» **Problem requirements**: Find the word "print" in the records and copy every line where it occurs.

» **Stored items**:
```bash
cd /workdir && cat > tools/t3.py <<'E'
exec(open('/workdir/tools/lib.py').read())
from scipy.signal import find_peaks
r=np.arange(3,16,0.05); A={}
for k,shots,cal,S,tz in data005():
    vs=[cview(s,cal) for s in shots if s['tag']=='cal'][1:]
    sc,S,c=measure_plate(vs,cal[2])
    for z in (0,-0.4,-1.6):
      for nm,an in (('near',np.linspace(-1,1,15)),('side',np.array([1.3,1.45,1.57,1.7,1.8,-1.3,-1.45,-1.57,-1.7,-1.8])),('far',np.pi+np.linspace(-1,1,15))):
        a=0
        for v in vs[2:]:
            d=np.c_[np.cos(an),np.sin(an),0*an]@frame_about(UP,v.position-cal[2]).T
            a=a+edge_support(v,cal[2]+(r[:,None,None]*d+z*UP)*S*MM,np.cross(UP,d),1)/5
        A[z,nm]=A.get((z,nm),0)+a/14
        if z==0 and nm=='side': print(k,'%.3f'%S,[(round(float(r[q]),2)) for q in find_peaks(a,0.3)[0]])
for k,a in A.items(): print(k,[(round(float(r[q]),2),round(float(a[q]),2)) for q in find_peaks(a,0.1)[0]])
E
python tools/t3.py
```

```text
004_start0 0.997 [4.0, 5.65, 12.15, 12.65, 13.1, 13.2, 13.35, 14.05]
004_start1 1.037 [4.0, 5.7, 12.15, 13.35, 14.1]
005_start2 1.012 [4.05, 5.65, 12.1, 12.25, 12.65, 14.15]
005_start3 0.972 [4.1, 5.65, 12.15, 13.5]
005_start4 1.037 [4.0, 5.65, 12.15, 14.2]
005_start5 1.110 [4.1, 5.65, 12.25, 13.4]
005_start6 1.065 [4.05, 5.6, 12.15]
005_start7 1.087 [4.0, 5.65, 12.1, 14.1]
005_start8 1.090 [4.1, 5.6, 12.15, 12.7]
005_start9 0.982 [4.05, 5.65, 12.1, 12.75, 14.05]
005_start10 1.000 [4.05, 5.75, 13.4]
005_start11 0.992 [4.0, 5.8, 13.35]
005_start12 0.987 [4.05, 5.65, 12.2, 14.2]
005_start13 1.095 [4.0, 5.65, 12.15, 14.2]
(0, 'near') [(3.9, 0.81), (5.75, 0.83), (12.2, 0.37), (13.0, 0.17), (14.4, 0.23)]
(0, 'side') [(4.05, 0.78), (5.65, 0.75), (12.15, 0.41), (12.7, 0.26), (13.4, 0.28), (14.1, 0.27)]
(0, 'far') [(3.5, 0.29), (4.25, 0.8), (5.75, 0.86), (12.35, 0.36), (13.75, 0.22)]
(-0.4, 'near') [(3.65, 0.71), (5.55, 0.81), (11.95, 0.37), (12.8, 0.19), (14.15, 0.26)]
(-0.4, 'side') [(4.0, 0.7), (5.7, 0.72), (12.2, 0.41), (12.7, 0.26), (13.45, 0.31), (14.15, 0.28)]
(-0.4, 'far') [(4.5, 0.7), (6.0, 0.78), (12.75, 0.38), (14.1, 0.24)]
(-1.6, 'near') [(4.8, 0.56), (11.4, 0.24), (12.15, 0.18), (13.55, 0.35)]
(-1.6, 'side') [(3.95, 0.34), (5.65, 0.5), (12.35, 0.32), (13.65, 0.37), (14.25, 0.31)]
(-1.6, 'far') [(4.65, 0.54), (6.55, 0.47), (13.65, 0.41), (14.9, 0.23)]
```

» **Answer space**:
        if z==0 and nm=='side': print(k,'%.3f'%S,[(round(float(r[q]),2)) for q in find_peaks(a,0.3)[0]])
for k,a in A.items(): print(k,[(round(float(r[q]),2),round(float(a[q]),2)) for q in find_peaks(a,0.1)[0]])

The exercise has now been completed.